- Born: Russell Kommer Myers October 9, 1938 (age 87) Pittsburg, Kansas, United States
- Area(s): Cartoonist, Illustrator
- Notable works: Broom-Hilda, Hallmark Cards
- Awards: National Cartoonists Society - Best Humour Strip (1975)

= Russell Myers =

American cartoonist (born 1938)

Russell Myers' Broom-Hilda

Russell Kommer Myers (born October 9, 1938) is an American cartoonist best known for his newspaper comic strip Broom-Hilda.
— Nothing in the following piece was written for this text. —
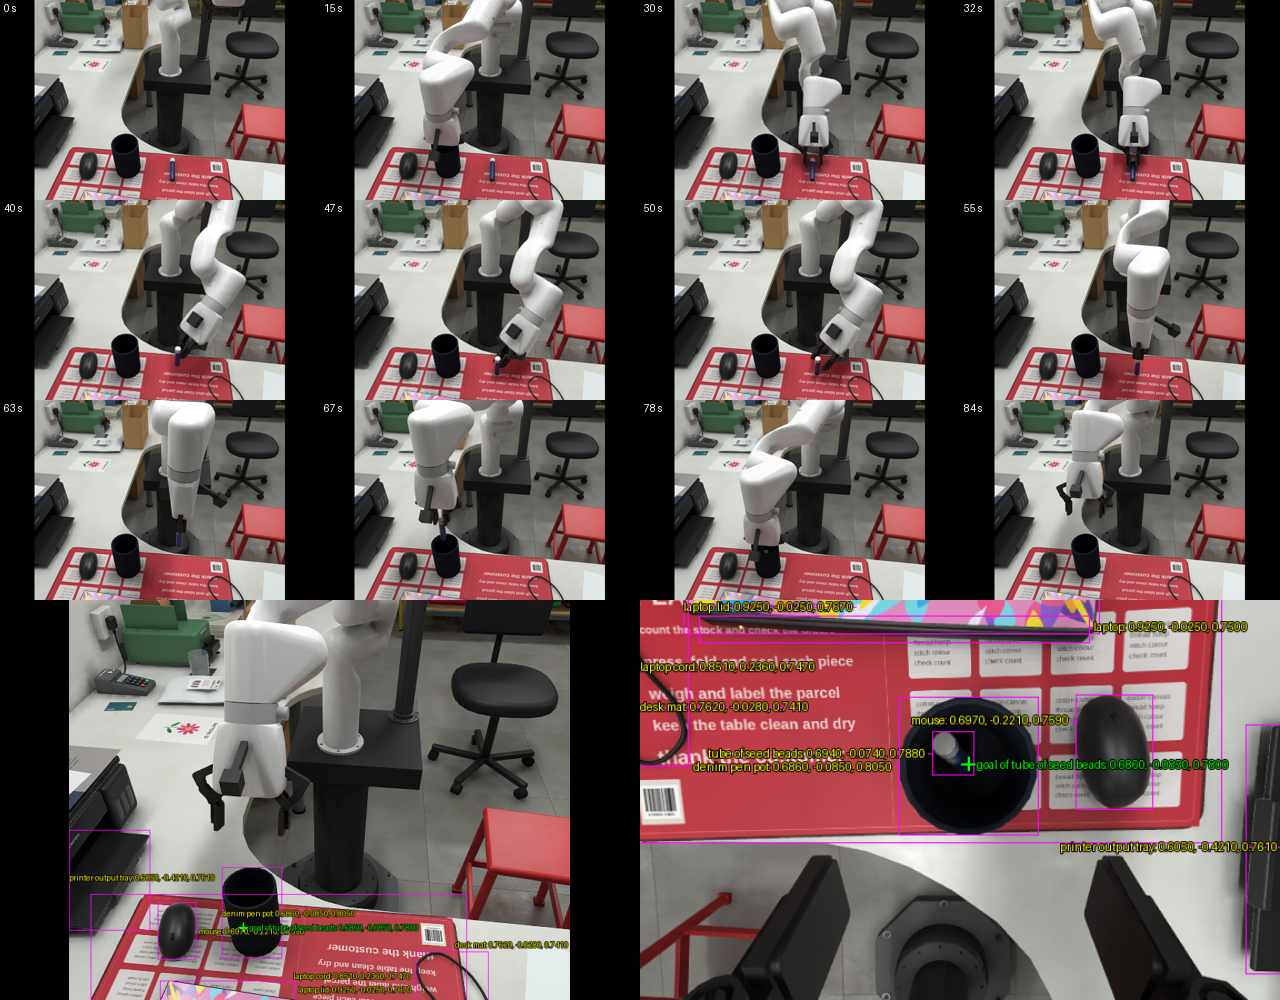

Born in Pittsburg, Kansas, Myers was raised in Oklahoma where his father taught at the University of Tulsa. Myers was interested in cartooning from an early age. After his first strip submission for syndication failed, he began working for Hallmark Cards in Kansas City, MO in 1960 as an illustrator of greeting cards. He continued to submit comic strip concepts for syndication in his free time.

==Broom-Hilda==
The idea for Broom-Hilda originally came from writer Elliott Caplin, brother of cartoonist Al Capp, who described the character to Myers. Myers designed the characters and wrote the scripts. Caplin acted as Myers' business agent and submitted Broom-Hilda to the Chicago Tribune Syndicate where it was accepted. The first strip was published on 19 April 1970.

==Personal==
Russell and Marina Myers married in 1964 and lived in the Kansas City area until moving to Grants Pass, Oregon. The Myers family includes son Stewart and daughter Rosie. As Russell Myers noted, "We live in Oregon with seven dogs, three horses, and a pond full of koi and grow moss on our north sides." His hobbies include, "reading, collecting old cars, and hanging out at our local Saturday night dirt track, where I sponsor a car and wish I was brave enough to drive."

==Awards==
Myers received the 1975 National Cartoonists Society's Best Humor Strip Award.
In 2024, Myers received a Gold Key from the National Cartoonists Society, which is awarded by unanimous vote of the NCS Board of Directors. The Gold Key honors the recipient as a National Cartoonists Society Hall of Fame member.